R, RT ou RX, qui a le mieux préservé les sols ?
À la lecture de ceci, une question vous taraude probablement toujours : entre les trois John Deere, quelle version ménage au mieux le sol ? Nous laissons cette réponse à Damien Mullier, qui peut se fier à des essais commandés par le constructeur en partenariat avec Michelin, fournisseur des pneus du 8R mais aussi des chenilles des 8RT et 8RX via sa filiale Camso.
« Ces trois modèles ont, en effet, fait l’objet de différents tests comparatifs durant un mois en France en 2021, tant sur la route que dans les champs, au regard de différents critères. Des mesures de pression au niveau du sol, d’ailleurs réalisées par la BFH, la Haute École de M. Stirnimann qui a lui-même participé à ces essais, ont notamment été effectuées au champ. »
En termes de compaction, le tracteur qui a au mieux préservé le sol est un 8R aux roues jumelées. Si l’on excepte ce tracteur jumelé, c’est le modèle à quatre chenilles 8RX qui s’en est le mieux sorti, suivi par le 8RT puis le 8R non jumelé.
Parallèlement, d’autres facteurs ont fait l’objet de mesures, comme la consommation de carburant. « Sur route, c’est le classement inverse qui a été obtenu : le 8R à pneus consommait moins que le 8RT et le 8RX se révélait le plus gourmand. Au champ, les résultats en matière de consommation se disputaient davantage car les chenillards bénéficient d’une bien meilleure capacité de traction ; ils peuvent donc tirer des outils plus larges, optimisant dès lors le rapport consommation/surface travaillée. Au travail avec des outils adaptés, c’est le 8RX qui gagnait sur tous les tableaux ».
« En dehors de ces résultats issus de mesures, une chose m’a particulièrement frappé lors de ces essais : c’est le comportement du 8RX dans les virages serrés », témoigne Roger Stirnimann. « Les chenillards laissent généralement des traces très marquées lors des demi-tours en bout de ligne. C’est notamment le cas du 8RT qui peut fortement dégrader l’état de surface du sol s’il tourne court. Le 8RX, en revanche, ne marque pour ainsi dire pas le sol lors des demi-tours en fourrière. C’est une qualité rare pour un tracteur chenillé. »

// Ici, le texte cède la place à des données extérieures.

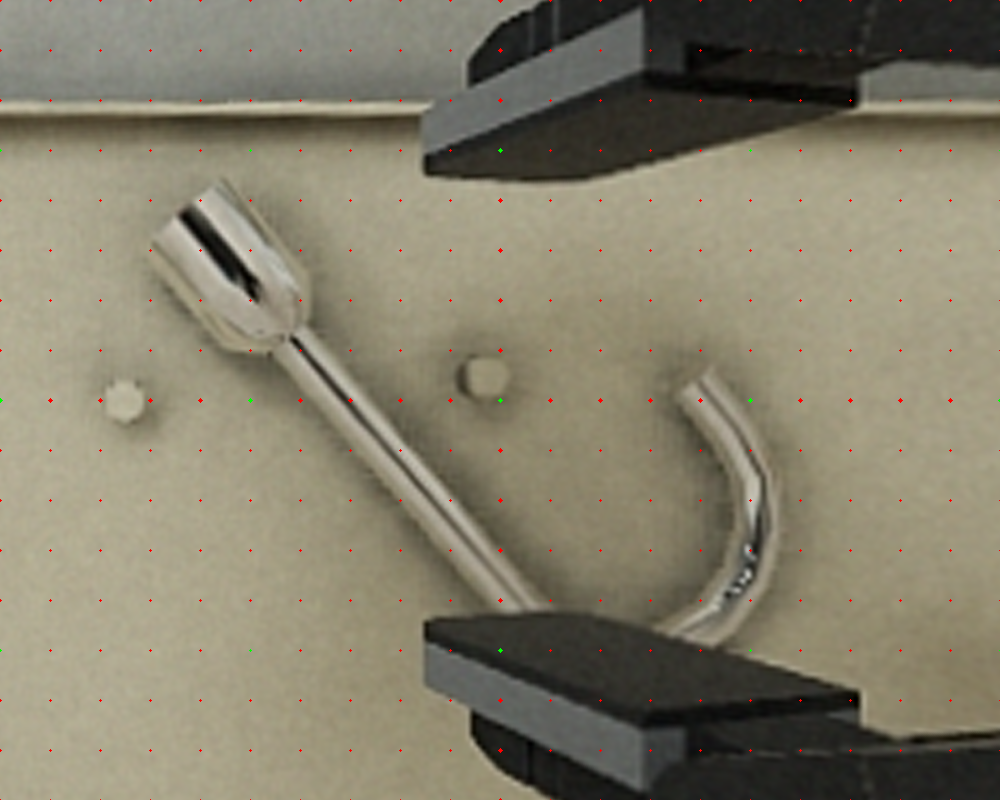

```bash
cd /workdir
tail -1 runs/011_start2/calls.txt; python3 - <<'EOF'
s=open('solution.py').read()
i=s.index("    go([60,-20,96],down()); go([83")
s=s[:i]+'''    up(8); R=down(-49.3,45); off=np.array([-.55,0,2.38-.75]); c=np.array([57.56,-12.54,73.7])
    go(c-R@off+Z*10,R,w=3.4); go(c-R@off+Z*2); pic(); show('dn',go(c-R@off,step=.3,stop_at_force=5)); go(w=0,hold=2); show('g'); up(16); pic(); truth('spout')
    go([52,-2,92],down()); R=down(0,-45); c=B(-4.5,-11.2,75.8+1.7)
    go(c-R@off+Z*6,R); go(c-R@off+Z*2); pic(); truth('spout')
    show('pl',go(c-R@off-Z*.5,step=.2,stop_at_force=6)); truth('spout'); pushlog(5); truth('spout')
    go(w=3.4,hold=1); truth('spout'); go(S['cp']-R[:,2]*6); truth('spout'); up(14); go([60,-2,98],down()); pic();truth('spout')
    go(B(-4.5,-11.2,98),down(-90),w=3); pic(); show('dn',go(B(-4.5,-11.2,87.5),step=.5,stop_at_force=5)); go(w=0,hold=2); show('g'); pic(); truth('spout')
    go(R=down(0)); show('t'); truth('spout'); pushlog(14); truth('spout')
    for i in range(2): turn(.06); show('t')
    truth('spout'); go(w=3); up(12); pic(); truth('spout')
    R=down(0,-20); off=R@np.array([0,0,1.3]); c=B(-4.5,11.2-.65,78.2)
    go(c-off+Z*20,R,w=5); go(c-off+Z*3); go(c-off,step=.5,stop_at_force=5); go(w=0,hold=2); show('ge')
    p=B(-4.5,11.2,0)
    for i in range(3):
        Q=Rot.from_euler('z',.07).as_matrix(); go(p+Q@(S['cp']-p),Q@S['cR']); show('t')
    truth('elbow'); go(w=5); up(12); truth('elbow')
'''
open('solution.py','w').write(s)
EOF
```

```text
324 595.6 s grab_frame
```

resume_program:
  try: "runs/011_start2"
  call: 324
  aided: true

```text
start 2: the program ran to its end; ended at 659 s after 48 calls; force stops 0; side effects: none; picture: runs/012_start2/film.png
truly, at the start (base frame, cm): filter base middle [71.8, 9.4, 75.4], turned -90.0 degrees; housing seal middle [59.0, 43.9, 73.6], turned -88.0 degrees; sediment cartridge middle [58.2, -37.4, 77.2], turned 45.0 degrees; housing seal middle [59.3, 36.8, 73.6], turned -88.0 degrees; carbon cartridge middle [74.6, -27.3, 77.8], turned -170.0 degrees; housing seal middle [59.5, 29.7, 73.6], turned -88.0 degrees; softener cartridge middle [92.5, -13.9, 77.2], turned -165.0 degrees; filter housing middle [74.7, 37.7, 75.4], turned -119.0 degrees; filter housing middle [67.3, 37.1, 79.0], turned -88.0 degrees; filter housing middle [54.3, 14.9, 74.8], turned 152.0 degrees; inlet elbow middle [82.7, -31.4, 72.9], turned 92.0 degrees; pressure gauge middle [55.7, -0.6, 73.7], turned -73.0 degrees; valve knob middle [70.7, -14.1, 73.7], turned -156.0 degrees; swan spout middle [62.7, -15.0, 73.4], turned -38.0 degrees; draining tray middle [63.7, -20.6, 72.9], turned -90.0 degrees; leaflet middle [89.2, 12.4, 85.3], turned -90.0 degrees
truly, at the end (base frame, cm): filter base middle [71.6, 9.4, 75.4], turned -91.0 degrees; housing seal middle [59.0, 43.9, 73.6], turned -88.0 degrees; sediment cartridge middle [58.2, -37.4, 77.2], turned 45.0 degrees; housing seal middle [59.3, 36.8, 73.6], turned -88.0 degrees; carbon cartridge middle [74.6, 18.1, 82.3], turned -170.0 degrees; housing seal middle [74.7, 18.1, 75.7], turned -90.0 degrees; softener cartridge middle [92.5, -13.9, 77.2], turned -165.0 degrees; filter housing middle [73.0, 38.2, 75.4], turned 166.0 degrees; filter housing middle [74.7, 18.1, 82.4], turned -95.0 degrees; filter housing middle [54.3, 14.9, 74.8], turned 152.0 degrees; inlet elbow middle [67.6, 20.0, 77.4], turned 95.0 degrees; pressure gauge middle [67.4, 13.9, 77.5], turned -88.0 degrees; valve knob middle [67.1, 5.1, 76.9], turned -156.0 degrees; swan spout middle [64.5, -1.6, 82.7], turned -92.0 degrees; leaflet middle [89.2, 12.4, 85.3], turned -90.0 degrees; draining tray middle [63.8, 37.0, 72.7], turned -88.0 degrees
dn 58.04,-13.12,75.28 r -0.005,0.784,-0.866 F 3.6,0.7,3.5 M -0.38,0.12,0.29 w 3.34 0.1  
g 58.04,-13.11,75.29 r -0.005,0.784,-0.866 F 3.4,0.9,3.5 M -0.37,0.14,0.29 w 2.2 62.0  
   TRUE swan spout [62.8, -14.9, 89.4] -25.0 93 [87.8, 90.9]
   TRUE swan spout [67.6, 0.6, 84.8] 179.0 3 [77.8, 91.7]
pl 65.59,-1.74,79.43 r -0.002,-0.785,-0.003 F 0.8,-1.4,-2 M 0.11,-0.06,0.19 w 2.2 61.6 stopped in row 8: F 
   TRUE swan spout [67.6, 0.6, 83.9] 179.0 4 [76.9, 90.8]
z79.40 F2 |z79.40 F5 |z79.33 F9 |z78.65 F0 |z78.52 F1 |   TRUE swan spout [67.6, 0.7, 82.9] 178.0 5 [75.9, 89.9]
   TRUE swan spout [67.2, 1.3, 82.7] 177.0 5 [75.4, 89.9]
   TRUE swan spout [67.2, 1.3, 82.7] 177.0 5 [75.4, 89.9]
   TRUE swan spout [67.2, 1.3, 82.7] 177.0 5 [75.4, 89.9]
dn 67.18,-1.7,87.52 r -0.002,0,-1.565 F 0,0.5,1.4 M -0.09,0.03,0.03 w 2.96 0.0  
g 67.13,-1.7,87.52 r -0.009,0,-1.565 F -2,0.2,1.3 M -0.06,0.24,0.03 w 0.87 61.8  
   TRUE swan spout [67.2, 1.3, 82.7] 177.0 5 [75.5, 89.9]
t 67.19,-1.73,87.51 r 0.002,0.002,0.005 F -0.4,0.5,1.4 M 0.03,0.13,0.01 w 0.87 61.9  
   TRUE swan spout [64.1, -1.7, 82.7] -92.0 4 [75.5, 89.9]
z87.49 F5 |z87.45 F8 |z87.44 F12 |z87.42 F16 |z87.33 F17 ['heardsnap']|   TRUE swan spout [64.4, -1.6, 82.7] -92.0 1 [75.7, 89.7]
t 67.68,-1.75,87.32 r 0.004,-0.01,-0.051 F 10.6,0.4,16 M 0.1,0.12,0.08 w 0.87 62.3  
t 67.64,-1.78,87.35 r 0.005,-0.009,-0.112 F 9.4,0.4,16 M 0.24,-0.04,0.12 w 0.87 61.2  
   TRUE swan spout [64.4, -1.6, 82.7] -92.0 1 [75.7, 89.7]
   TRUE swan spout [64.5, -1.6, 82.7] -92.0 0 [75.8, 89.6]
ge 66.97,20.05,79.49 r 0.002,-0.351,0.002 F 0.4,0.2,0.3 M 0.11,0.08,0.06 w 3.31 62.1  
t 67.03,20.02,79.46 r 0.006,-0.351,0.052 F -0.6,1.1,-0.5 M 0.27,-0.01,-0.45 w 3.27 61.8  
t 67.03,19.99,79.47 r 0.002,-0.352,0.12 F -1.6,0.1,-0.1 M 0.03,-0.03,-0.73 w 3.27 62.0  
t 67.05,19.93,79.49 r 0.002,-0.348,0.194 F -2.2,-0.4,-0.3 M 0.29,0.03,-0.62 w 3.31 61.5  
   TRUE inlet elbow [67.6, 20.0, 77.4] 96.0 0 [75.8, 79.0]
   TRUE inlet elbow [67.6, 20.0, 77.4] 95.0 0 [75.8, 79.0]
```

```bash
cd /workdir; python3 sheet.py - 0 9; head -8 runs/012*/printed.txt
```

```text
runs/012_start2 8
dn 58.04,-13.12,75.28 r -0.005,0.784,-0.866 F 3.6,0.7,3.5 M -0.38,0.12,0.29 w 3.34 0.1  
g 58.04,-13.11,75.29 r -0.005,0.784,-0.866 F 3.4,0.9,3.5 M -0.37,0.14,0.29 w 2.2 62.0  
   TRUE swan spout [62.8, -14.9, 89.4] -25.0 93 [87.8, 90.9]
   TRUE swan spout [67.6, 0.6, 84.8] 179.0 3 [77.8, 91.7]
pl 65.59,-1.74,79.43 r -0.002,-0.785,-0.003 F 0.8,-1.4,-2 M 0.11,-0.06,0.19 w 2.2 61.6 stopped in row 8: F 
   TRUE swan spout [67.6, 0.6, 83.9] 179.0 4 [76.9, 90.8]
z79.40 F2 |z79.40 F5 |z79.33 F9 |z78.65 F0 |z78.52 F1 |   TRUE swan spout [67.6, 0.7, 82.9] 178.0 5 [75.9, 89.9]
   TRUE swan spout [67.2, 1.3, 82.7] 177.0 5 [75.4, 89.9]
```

En guise de conclusion, une attention toute particulière doit être portée à la préservation des sols, gage à long terme de la pérennité des futures cultures et d’une résilience supérieure face aux conséquences du changement climatique. Ceci passe par des pratiques culturales ad hoc mais aussi par une réflexion sérieuse quant au choix et à l’utilisation du matériel et des équipements agricoles, comme l’ont mis en évidence de manière éclairée MM. Stirnimann et Mullier.